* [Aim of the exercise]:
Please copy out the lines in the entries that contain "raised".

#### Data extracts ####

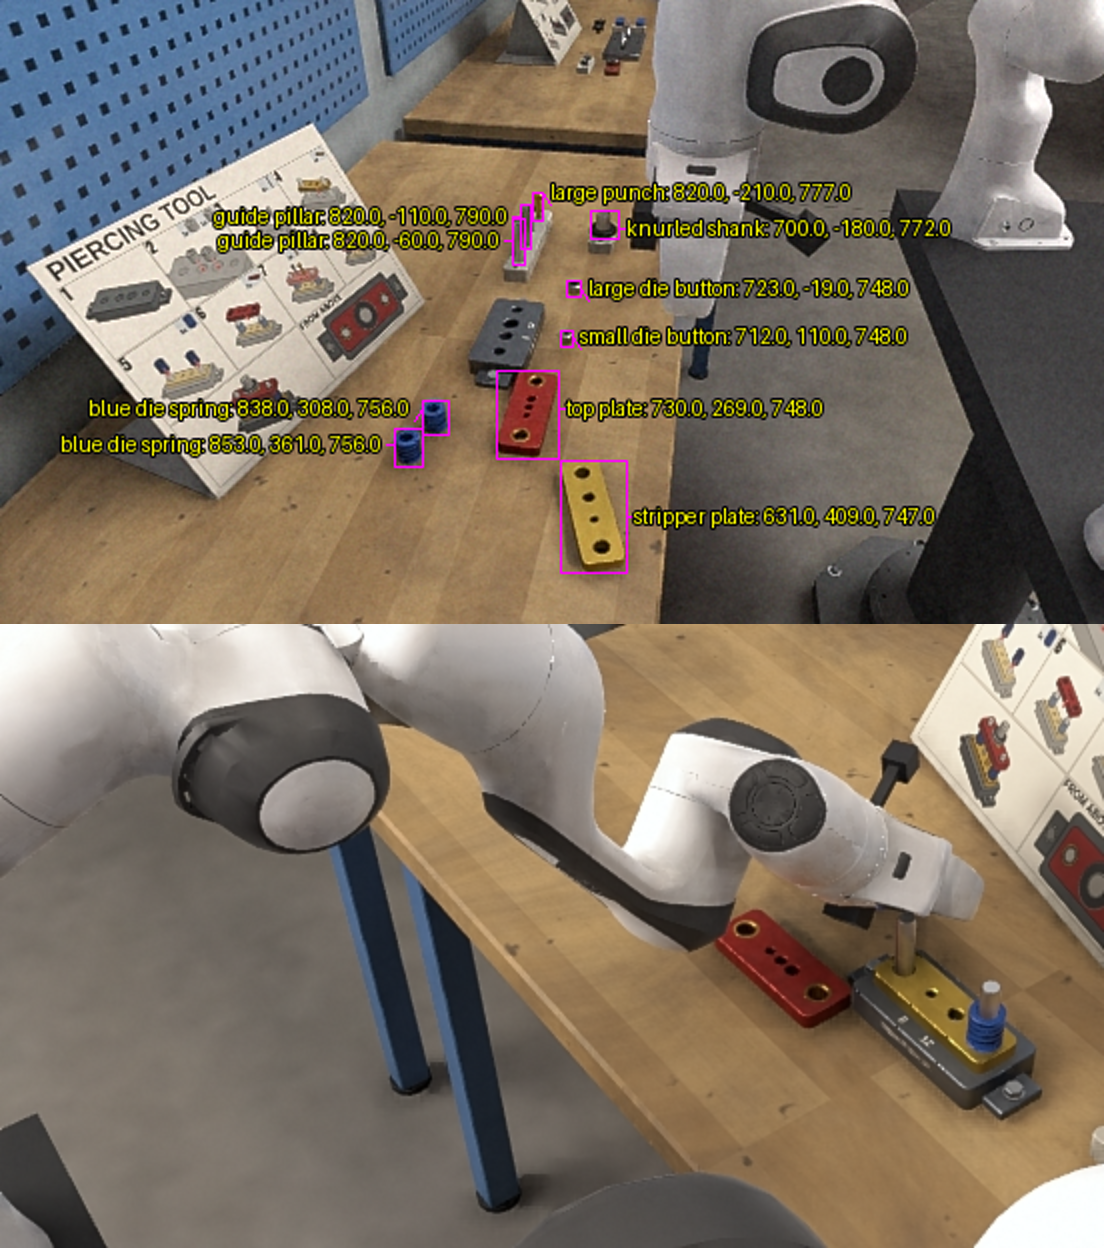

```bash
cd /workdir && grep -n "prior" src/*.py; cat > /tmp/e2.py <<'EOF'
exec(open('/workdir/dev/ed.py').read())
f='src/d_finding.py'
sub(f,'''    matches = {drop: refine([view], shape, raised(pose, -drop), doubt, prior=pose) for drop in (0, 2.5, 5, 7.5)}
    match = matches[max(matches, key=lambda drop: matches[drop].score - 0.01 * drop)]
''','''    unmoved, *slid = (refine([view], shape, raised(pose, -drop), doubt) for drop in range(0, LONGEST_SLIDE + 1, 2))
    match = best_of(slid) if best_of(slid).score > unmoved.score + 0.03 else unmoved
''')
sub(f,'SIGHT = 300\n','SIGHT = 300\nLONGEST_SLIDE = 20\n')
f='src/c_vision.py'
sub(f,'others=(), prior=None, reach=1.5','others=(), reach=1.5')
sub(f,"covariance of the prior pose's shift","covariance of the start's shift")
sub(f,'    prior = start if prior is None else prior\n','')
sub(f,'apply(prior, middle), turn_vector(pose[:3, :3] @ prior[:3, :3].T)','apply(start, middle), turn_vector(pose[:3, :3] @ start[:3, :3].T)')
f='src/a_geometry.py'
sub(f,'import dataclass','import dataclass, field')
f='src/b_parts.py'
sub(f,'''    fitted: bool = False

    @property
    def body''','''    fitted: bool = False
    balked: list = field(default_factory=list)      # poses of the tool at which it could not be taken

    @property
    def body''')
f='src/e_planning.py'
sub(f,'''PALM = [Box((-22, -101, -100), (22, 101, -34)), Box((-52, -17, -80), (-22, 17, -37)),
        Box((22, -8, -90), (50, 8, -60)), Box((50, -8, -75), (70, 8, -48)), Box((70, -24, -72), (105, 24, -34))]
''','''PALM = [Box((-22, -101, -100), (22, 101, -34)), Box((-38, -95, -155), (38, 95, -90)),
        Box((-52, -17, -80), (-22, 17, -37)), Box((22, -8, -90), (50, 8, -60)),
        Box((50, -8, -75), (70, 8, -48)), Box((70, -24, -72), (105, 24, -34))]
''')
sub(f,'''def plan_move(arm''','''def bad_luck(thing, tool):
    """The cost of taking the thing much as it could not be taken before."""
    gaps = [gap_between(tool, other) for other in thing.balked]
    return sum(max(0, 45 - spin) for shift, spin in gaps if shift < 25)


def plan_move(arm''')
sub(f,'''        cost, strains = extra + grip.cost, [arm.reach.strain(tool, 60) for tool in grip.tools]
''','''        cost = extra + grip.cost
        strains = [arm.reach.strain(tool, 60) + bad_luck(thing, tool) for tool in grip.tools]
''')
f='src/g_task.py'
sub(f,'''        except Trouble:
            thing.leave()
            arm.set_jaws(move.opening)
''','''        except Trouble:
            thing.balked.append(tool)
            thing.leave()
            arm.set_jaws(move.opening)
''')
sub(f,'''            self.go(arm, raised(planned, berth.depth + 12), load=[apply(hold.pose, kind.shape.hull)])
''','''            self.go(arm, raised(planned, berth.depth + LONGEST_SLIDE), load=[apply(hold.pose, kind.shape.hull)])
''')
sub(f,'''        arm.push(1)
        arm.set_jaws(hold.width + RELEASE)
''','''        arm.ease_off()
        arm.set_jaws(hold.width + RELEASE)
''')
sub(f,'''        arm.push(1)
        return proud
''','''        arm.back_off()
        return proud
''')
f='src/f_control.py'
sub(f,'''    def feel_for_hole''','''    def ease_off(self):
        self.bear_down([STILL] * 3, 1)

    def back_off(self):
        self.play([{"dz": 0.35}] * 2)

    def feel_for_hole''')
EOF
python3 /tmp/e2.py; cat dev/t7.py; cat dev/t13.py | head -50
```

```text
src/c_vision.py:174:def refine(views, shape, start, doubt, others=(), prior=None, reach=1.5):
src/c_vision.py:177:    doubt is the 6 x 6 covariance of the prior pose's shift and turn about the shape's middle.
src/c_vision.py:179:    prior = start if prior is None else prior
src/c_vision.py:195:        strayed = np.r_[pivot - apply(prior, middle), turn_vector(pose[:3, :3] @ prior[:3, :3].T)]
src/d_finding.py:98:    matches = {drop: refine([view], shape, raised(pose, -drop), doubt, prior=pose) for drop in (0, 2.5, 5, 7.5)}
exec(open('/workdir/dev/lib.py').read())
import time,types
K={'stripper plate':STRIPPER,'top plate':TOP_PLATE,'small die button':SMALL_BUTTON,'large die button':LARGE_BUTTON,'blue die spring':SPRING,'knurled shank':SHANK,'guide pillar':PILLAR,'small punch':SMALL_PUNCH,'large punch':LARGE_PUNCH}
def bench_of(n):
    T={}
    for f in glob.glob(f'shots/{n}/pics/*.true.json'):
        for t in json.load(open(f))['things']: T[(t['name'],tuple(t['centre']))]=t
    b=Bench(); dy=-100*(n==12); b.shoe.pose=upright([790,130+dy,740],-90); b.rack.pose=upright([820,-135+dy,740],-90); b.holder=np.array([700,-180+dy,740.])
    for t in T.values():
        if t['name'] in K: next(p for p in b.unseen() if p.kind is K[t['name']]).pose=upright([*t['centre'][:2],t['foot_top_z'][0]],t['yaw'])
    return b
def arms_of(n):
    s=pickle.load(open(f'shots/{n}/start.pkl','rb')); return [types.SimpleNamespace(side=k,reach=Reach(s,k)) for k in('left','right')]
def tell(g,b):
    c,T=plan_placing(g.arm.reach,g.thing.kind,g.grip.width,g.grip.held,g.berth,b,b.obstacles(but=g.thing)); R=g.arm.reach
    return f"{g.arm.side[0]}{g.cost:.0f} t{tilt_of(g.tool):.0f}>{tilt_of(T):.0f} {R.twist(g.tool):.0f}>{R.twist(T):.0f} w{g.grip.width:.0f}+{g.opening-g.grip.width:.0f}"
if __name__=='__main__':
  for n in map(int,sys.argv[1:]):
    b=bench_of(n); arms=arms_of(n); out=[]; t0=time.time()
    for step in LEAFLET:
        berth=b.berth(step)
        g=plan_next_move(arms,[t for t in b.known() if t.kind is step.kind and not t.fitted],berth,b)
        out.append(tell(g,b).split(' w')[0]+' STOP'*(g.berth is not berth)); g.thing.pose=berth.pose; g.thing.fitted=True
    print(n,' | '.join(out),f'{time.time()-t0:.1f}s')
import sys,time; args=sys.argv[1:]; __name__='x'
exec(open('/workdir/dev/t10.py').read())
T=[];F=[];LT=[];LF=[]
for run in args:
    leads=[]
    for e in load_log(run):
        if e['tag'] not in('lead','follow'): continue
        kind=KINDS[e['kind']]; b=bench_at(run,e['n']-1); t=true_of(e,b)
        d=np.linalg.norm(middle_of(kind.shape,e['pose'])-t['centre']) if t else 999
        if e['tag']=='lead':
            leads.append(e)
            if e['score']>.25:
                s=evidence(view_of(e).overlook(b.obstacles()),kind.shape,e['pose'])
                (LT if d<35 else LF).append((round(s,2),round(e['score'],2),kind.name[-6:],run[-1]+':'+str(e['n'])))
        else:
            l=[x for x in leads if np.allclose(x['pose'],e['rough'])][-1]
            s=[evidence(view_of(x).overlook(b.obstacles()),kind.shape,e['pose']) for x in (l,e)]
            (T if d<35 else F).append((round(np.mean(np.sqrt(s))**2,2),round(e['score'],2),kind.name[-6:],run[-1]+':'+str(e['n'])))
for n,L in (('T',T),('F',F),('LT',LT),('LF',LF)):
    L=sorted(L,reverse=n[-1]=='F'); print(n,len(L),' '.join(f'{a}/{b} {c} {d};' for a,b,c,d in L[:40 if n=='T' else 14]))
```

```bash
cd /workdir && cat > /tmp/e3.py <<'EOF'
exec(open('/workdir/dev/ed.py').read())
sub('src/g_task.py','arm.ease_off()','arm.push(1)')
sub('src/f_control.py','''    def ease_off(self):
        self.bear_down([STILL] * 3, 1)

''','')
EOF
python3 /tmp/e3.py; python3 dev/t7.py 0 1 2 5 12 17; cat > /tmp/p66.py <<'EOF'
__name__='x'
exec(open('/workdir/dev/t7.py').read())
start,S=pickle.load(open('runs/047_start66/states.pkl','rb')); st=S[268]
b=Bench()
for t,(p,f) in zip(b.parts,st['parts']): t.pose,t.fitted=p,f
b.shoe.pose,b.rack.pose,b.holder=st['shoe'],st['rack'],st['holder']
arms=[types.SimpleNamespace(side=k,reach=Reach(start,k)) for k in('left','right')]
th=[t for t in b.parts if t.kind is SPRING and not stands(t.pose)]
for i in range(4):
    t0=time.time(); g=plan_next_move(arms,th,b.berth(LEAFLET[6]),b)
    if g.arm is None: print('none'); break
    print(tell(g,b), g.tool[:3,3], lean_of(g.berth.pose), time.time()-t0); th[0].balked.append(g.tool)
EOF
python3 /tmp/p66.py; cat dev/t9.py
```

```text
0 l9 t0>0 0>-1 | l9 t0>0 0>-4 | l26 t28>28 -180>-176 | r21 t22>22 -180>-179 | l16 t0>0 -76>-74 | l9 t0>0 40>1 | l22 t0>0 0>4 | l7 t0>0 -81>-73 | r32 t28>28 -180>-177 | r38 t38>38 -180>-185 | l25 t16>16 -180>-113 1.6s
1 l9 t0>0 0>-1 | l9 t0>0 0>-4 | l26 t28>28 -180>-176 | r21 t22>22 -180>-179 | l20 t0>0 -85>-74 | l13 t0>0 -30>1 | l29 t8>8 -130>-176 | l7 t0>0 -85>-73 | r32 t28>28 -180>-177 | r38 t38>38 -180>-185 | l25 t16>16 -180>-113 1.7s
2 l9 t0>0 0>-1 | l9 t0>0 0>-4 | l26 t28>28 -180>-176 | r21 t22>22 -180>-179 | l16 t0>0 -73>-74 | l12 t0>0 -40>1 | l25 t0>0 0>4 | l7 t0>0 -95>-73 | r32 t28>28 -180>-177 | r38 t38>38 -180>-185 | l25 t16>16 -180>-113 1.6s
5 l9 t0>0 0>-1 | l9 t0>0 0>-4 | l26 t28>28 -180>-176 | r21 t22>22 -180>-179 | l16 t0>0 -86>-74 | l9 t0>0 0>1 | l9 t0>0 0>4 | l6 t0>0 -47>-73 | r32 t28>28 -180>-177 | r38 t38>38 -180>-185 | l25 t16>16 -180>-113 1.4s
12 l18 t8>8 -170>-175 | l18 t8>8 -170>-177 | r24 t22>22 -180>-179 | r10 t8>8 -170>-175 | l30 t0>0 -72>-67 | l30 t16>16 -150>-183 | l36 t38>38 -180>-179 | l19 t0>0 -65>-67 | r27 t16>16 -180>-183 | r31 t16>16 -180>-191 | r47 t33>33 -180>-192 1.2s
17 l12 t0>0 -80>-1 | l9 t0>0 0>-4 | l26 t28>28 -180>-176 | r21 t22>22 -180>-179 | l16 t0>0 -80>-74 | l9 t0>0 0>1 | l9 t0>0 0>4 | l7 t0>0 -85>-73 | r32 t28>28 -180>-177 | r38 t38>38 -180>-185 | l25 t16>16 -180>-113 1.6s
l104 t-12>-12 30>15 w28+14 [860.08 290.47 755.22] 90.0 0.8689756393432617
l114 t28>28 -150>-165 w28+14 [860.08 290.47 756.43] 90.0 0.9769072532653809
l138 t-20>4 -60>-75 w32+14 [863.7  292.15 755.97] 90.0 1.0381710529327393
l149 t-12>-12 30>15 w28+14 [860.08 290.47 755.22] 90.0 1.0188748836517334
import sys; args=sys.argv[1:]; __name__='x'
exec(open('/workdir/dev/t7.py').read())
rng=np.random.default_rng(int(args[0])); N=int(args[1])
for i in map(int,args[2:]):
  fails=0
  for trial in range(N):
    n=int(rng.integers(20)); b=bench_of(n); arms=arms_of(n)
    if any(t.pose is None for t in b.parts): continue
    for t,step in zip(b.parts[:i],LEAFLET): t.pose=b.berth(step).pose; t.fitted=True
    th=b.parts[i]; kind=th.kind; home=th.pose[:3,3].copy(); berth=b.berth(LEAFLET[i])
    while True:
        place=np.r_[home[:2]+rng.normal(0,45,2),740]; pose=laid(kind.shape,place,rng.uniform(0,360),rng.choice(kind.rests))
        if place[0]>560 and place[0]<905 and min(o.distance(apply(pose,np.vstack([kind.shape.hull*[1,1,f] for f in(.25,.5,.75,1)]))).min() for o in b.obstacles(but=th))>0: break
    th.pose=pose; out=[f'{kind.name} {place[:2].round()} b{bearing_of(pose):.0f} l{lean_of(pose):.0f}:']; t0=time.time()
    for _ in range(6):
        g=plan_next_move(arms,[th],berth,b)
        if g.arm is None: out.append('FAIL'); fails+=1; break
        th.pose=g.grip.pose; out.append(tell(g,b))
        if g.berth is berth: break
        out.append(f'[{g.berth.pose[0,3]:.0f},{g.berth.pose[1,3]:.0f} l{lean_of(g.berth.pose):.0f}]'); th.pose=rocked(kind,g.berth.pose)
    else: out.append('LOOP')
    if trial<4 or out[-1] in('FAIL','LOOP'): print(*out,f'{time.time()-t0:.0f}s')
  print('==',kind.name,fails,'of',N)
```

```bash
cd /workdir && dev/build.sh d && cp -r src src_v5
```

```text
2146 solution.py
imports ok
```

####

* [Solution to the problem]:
sub(f,'''    matches = {drop: refine([view], shape, raised(pose, -drop), doubt, prior=pose) for drop in (0, 2.5, 5, 7.5)}
''','''    unmoved, *slid = (refine([view], shape, raised(pose, -drop), doubt) for drop in range(0, LONGEST_SLIDE + 1, 2))
sub(f,'''            self.go(arm, raised(planned, berth.depth + 12), load=[apply(hold.pose, kind.shape.hull)])
''','''            self.go(arm, raised(planned, berth.depth + LONGEST_SLIDE), load=[apply(hold.pose, kind.shape.hull)])
src/d_finding.py:98:    matches = {drop: refine([view], shape, raised(pose, -drop), doubt, prior=pose) for drop in (0, 2.5, 5, 7.5)}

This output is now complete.